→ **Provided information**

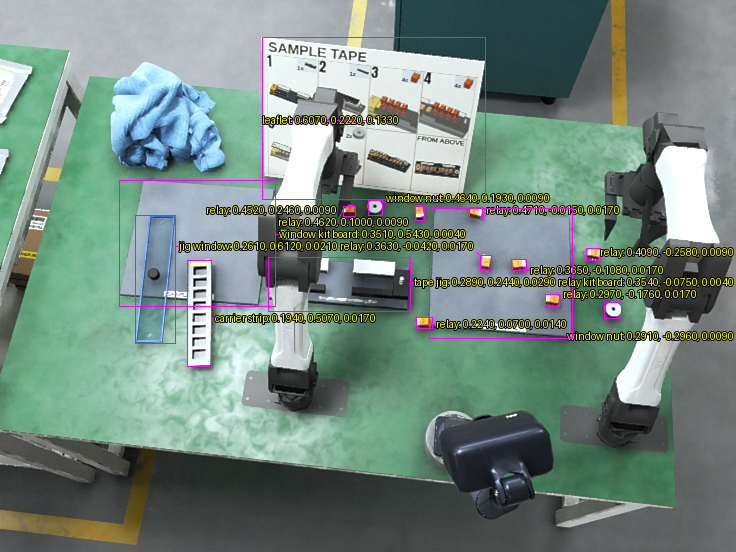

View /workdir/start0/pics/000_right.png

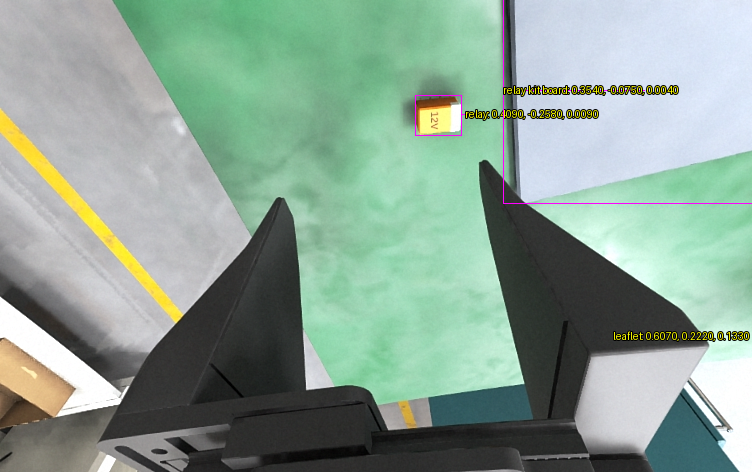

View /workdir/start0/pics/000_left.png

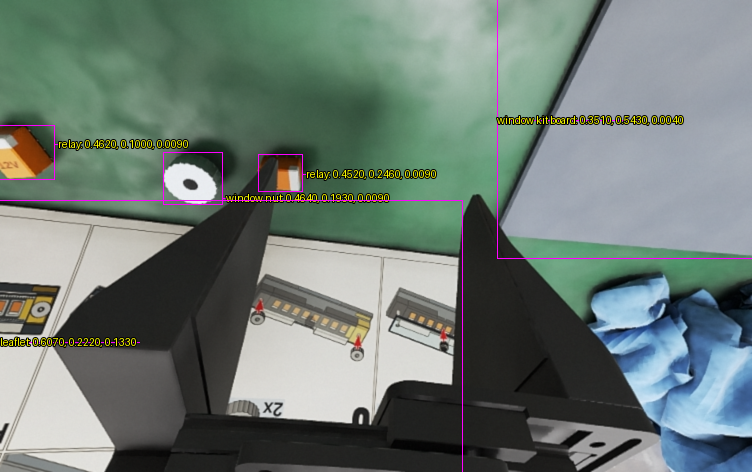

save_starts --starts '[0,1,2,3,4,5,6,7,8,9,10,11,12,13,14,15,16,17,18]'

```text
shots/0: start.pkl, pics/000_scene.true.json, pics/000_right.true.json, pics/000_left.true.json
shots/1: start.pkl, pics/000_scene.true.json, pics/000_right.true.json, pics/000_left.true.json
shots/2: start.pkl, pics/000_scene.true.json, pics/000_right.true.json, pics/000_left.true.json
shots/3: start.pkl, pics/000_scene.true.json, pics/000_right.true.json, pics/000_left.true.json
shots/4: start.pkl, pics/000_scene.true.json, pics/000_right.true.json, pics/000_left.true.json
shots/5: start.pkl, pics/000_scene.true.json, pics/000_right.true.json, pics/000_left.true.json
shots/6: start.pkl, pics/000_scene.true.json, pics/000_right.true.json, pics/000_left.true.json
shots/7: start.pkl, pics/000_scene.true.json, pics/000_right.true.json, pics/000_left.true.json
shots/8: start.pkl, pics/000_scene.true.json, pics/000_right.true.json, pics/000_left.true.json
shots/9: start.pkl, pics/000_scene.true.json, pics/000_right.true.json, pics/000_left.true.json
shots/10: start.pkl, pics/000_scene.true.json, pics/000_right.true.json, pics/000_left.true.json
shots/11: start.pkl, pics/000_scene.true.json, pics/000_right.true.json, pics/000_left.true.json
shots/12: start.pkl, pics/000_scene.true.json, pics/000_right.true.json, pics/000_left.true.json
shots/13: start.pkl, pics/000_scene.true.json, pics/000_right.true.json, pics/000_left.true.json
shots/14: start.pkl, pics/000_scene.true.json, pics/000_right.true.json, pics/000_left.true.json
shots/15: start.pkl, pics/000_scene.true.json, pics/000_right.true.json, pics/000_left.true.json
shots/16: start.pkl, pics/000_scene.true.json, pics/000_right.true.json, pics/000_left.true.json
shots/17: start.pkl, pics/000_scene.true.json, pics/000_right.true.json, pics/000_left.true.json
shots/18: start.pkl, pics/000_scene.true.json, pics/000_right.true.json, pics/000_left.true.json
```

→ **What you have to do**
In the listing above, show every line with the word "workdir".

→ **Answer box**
View /workdir/start0/pics/000_right.png
View /workdir/start0/pics/000_left.png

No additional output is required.